Under the French Consulate Lecointre was the only one who voted against the Constitution of the Year VIII (1799), which established three consuls for life? He was exiled to Guignes, where he owned a property, and ended his days.

==Works==
- Opinion de Laurent Lecointre ... sur le jugement de Louis Capet (1793)
- Laurent Lecointre, de Versailles, député du département de Seine et Oise a la Convention Nationale, septembre 1794
- Laurent Lecointre, au peuple souverain (1794)
- ROBESPIERRE peint par lui-même, par Laurent Lecointre
- Les Crimes de sept membres des anciens Comités de salut public et de sûreté générale, ou Dénonciation formelle à la Convention nationale contre Billaud-Varennes, Barère, Collot-d'Herbois, Vadier, Vouland, Amar et David, suivie de pièces justificatives, indication d'autres pièces originales existantes dans les comités, preuves et témoins indiqués à l'appui des faits, par Laurent Lecointre (1795)
- Les Abus Des Pouvoirs Illimites : Avec Des Reflexions Sur l'Etat Present de la Republique
- L'abolition du gouvernement revolutionnaire, ou, Discours de Laurent Lecointre, deputé du departement de Seine-&-Oise, a la Convention nationale, sur la necessite d'organiser sur-le-champ le gouvernement populaire d'apres la Constitution democratique de 1793, acceptee par le peuple français (1795)

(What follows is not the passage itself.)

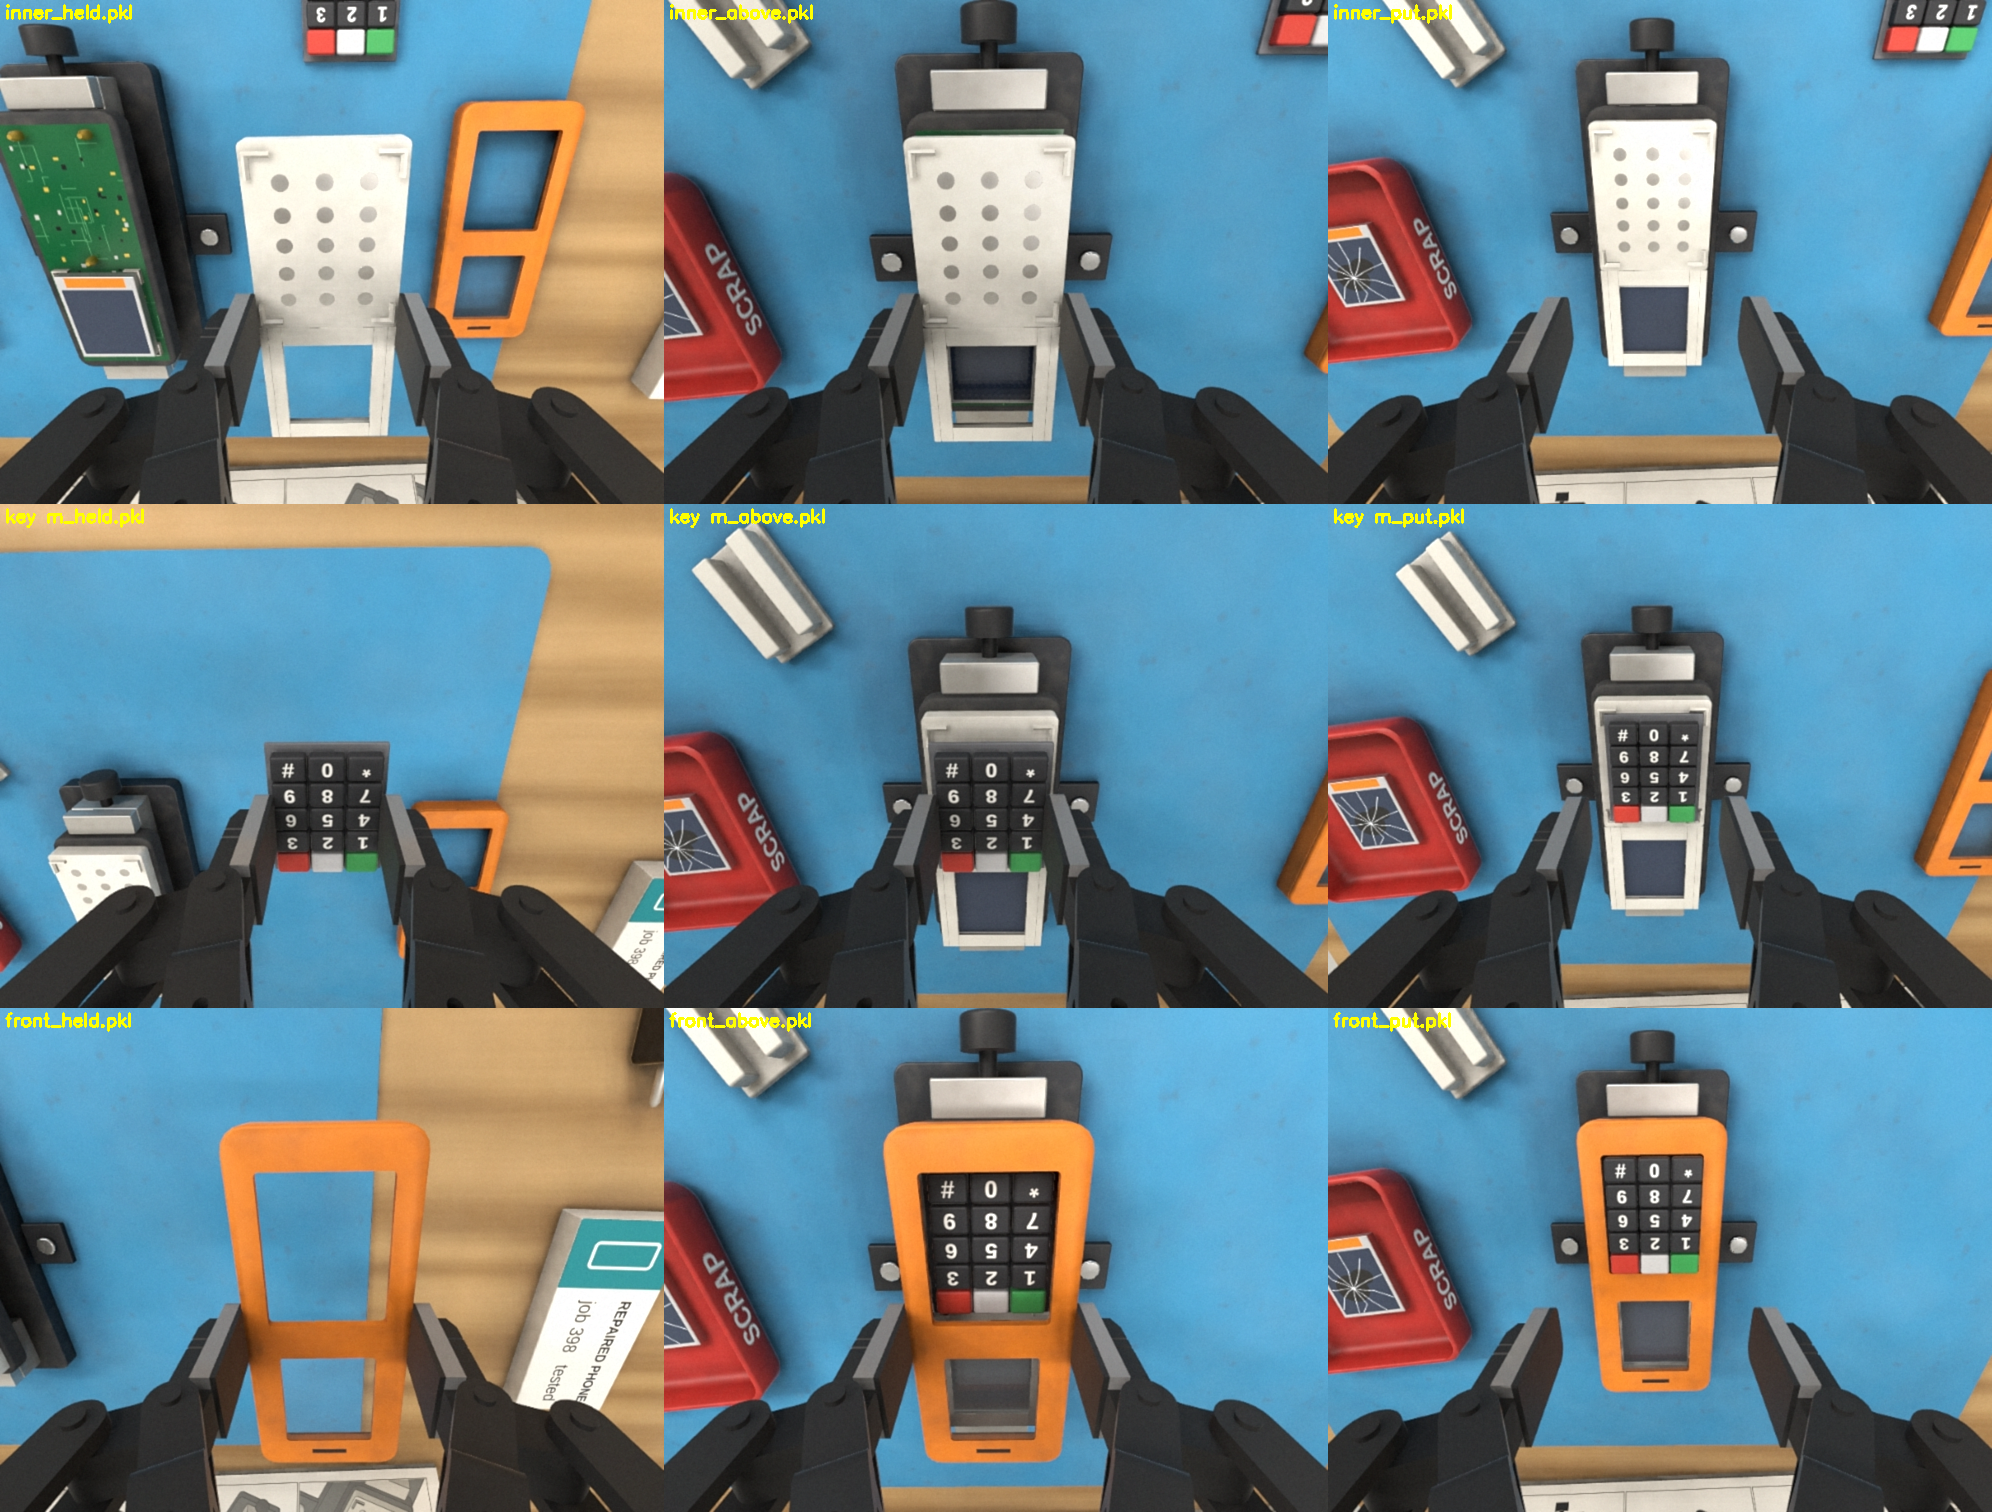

- À Monsieur le Marquis de la Fayette, Généralissime des Troupes du Roi, Commandant Général des Gardes Nationales de Paris Et de Versailles
- Observations de Laurent Lecointre et demande en rapport du décret d'hier, qui prononce l'expulsion totale de la famille des Bourbons
- Conjuration formée dès le 5 préréal, par neuf représentans du peuple contre Maximilien Robespierre, pour le poignarder en plein Sénat. Rapport d'accusation.